La casa estaba vacía. Quedaban sobras de comida en un pote de microondas. Lo metí a calentar y encendí la tele. Le hice espacio a mis cosas en la mesa del living, que estaba llena de todo tipo de objetos desde ropa hasta alimentos. Al final, la mesa del living no era una mesa de comedor, sino sólo una mesa que llenaba de cosas que no cabían en otros lugares.

Comí frente a la pantalla una mezcla de puré y salsa rara que había hecho el fin de semana mezclando todos los trozos de verdura que pude encontrar. Eran las diez y ya había comido, ya había fumado. Busqué en mi celular el número de la Karen y lo pensé una última vez, pero me dije que no era una buena idea y ahí murió el pensamiento.
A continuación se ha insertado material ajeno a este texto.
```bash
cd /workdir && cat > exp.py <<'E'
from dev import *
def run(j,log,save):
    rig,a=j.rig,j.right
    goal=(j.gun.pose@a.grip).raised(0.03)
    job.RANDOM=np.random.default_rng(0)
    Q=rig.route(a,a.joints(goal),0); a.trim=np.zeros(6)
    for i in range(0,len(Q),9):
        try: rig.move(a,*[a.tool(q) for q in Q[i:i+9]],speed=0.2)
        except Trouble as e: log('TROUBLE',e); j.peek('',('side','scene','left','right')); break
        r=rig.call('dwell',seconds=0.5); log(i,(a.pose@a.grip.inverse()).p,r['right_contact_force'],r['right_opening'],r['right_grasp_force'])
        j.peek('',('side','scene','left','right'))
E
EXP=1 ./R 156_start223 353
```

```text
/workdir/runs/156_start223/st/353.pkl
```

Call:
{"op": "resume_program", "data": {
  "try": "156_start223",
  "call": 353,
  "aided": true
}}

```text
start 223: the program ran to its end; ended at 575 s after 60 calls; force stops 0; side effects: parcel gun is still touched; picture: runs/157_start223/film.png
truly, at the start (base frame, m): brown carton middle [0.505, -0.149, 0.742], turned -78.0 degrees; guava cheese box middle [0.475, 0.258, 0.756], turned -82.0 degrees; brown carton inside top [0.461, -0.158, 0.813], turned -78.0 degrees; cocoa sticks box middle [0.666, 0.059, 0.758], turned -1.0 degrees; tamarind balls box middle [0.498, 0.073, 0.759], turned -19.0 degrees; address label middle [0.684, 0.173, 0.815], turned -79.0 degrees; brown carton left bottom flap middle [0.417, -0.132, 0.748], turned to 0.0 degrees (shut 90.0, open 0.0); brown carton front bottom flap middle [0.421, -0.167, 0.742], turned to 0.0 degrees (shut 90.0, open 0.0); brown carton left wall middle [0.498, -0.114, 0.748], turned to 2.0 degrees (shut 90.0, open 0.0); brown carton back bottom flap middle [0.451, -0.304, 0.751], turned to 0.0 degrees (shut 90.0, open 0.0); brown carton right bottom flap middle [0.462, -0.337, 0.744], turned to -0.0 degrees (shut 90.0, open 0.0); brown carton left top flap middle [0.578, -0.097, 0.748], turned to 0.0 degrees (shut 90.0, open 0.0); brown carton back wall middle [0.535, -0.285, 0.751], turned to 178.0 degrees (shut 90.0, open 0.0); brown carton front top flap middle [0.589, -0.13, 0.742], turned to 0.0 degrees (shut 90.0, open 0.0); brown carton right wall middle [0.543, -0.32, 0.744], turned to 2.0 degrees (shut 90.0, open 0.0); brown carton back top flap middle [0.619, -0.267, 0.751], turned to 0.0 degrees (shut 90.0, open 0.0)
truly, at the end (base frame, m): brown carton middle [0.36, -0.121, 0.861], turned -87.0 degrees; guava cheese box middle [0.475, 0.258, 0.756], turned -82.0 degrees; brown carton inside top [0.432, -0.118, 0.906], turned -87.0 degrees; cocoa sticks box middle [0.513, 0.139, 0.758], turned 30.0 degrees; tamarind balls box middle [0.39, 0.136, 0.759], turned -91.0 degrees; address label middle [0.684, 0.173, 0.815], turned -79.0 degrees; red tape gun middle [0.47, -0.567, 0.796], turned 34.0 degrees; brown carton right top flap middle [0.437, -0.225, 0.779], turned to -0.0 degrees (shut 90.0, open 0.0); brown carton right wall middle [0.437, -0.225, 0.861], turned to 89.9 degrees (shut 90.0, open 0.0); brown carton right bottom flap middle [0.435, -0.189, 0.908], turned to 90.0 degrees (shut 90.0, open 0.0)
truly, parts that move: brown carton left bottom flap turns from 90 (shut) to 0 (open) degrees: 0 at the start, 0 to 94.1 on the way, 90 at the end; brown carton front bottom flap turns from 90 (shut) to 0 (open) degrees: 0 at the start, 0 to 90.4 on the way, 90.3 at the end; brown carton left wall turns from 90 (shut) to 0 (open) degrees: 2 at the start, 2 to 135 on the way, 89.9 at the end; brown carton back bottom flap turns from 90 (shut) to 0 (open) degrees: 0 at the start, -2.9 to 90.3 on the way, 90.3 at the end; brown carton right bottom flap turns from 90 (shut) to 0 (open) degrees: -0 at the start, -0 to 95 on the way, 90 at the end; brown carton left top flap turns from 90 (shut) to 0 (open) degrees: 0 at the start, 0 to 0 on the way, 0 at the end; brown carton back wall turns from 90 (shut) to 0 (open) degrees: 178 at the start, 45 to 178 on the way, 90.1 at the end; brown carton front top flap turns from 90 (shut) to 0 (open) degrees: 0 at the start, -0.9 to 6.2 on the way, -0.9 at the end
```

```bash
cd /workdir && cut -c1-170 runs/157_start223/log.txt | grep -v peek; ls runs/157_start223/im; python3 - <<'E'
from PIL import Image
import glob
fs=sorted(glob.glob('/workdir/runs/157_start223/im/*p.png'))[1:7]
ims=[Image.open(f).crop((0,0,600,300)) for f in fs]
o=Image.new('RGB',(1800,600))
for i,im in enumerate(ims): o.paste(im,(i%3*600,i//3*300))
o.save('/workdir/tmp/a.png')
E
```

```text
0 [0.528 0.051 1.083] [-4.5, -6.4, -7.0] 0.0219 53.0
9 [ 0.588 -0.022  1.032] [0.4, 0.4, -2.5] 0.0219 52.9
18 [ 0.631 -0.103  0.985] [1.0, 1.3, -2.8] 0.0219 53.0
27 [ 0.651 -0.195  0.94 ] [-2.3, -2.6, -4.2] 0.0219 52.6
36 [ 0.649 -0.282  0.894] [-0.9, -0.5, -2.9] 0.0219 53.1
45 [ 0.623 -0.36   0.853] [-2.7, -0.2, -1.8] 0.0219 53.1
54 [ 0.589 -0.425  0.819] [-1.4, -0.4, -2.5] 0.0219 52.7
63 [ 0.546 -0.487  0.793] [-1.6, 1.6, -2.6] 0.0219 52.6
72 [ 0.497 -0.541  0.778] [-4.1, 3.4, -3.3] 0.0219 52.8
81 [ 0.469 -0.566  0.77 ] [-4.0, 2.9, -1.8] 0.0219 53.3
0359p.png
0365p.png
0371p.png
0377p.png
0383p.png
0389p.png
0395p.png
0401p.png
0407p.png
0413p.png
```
Pensé que lo mejor era acostarme, aunque también lo más aburrido. Apagué la luz y me metí a la cama. Traté de masturbarme pero no lo logré. Entonces apreté los los ojos para forzar el sueño. Poco a poco llegó y me fui en una ola. Desperté a ratos asustado de nada. Ahí se acababa todo, pensé. Al menos, aquí me acabo yo. Entonces, sonó el teléfono.


2


La Karen vivía en una casa ubicada en el Santiago antiguo o lo que quedaba de él. Calles largas y secas con casas sin antejardín. La verdad es que nunca fuimos realmente a su casa, ya que la gente que va, se queda y permanece. Nosotros apenas pasábamos a dejar o a buscar algo. Ella entraba, yo la esperaba en el living y ojeaba sus libros tratando de descifrar algún significado oculto en ellos. La Karen tenía un solo estante con dos filas ordenadas según un criterio que nunca consulté pero sospechaba que tenía que ver con el color o la dureza de las tapas.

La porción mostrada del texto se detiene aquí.